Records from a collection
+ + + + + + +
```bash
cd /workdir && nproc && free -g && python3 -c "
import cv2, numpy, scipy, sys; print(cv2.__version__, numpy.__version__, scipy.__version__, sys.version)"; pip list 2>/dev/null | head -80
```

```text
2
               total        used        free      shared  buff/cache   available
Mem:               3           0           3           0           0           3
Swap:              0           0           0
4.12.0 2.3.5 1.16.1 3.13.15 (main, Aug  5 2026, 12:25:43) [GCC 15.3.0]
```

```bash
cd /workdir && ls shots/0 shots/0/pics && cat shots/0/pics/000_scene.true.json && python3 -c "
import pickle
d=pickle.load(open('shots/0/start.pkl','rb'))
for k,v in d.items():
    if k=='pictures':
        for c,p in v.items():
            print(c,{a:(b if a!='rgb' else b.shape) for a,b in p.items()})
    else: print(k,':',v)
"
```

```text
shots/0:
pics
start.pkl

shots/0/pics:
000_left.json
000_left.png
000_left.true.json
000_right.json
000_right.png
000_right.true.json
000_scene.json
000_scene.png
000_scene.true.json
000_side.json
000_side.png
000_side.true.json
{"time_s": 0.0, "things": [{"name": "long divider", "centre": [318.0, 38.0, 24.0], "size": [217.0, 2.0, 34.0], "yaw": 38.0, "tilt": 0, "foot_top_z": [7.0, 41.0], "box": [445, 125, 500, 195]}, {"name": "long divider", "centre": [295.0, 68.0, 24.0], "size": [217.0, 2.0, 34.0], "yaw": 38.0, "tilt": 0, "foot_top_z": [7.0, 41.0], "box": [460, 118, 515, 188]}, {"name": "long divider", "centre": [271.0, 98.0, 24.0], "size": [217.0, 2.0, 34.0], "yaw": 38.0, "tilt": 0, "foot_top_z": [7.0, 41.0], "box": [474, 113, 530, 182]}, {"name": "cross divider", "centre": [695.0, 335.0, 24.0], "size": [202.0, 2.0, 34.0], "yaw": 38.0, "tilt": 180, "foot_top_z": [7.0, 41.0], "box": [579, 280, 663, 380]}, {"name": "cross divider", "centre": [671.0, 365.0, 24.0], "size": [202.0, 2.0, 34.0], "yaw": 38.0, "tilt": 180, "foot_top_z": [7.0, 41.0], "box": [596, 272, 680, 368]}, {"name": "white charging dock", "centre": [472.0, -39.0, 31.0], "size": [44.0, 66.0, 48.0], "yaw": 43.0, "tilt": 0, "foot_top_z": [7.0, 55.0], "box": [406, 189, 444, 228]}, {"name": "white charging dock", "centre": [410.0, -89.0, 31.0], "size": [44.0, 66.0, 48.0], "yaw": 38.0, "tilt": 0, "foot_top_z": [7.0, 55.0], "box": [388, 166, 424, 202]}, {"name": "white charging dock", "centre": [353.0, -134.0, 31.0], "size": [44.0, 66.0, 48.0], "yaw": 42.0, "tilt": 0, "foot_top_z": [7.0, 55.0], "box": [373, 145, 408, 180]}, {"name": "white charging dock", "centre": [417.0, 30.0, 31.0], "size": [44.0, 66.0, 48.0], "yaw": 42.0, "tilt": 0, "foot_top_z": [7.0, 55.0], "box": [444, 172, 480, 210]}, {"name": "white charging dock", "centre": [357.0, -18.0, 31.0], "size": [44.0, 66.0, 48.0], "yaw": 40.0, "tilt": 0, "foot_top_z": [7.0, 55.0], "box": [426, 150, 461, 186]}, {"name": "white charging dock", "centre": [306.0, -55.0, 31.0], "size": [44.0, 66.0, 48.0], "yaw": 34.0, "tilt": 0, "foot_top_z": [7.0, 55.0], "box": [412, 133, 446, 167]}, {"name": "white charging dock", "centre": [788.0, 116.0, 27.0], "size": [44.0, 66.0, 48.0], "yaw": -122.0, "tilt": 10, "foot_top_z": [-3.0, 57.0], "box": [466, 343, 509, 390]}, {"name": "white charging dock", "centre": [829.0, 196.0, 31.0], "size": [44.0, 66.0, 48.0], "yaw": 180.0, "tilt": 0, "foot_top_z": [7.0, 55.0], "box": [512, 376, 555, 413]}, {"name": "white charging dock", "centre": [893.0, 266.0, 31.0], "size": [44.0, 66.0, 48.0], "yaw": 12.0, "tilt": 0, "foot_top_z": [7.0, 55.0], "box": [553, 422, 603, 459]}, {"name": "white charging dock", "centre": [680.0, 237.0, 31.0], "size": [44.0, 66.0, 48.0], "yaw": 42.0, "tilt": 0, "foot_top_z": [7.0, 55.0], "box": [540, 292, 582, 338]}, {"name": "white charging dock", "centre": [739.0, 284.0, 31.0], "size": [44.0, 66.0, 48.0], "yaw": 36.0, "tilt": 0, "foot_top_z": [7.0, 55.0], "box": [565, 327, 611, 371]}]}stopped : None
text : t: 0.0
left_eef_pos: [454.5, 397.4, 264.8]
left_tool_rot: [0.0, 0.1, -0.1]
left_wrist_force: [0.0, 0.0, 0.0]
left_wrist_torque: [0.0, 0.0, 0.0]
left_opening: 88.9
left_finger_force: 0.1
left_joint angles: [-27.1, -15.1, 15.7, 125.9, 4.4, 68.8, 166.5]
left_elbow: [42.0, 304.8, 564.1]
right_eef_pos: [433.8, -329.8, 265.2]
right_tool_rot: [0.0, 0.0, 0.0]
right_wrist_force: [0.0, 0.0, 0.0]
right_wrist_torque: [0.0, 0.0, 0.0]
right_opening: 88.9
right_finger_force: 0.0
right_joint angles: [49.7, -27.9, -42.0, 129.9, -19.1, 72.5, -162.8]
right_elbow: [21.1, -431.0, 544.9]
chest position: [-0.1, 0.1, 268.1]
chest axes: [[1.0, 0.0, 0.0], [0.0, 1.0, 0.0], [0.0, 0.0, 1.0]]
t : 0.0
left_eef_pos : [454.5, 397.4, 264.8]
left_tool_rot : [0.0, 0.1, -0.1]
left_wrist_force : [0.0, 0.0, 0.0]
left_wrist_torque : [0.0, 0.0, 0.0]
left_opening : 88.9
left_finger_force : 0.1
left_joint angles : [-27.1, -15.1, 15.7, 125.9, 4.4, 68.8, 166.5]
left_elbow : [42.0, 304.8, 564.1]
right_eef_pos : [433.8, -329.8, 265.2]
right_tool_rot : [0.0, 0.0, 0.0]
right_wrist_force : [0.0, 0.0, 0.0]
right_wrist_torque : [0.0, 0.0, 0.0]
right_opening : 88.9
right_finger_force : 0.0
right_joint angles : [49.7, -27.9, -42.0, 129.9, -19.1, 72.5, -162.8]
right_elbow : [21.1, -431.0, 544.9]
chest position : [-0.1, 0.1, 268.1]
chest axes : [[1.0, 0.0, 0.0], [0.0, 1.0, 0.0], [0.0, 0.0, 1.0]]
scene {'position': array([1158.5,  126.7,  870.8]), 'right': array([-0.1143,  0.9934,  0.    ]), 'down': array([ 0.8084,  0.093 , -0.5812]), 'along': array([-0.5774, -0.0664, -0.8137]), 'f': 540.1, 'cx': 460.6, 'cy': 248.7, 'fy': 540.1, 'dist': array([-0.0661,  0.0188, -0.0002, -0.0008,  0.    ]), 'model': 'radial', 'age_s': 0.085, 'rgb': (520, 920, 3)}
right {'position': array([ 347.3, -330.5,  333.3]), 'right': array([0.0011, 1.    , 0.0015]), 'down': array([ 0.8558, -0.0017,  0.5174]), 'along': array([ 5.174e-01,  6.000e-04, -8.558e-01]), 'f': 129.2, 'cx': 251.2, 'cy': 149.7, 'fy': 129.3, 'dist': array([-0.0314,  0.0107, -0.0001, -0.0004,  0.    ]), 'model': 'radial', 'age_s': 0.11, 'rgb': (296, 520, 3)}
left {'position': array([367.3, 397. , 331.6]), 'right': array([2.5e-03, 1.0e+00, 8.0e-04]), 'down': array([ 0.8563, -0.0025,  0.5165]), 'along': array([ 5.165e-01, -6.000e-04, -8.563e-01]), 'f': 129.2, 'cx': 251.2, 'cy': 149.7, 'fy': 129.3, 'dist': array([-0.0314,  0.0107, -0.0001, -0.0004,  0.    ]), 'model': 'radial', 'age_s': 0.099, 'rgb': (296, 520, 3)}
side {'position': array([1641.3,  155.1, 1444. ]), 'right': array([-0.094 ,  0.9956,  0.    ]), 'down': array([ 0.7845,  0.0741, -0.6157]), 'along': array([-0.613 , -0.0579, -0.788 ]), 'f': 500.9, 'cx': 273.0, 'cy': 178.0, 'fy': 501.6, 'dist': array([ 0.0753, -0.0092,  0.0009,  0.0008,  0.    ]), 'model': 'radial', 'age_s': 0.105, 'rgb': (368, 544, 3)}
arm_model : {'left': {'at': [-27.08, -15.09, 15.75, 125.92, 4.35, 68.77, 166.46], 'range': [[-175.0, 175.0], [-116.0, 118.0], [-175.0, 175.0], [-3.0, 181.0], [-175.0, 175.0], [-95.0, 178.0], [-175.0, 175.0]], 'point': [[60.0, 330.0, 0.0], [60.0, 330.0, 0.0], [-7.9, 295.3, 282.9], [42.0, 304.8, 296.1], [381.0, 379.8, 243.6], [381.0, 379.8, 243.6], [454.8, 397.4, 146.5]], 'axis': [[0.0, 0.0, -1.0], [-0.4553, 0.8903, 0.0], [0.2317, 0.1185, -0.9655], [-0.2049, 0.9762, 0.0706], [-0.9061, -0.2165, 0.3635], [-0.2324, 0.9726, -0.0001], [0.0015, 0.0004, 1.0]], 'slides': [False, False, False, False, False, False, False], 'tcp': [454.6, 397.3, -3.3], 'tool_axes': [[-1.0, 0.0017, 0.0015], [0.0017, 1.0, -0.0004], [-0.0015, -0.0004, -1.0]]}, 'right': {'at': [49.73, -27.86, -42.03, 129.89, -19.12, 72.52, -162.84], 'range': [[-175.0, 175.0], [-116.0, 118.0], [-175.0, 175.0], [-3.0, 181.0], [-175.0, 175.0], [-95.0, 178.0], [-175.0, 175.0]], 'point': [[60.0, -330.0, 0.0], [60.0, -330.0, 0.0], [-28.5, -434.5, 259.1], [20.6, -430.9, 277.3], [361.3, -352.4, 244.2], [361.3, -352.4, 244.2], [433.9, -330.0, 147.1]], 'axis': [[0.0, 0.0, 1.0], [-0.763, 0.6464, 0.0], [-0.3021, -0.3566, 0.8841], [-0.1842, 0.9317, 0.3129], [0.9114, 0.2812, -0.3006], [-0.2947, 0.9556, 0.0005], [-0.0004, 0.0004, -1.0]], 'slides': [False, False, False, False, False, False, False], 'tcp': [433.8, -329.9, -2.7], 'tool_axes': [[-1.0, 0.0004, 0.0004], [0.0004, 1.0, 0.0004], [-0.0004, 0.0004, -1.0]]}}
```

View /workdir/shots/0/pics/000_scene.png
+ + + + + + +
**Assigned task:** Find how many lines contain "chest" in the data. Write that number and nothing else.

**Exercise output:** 4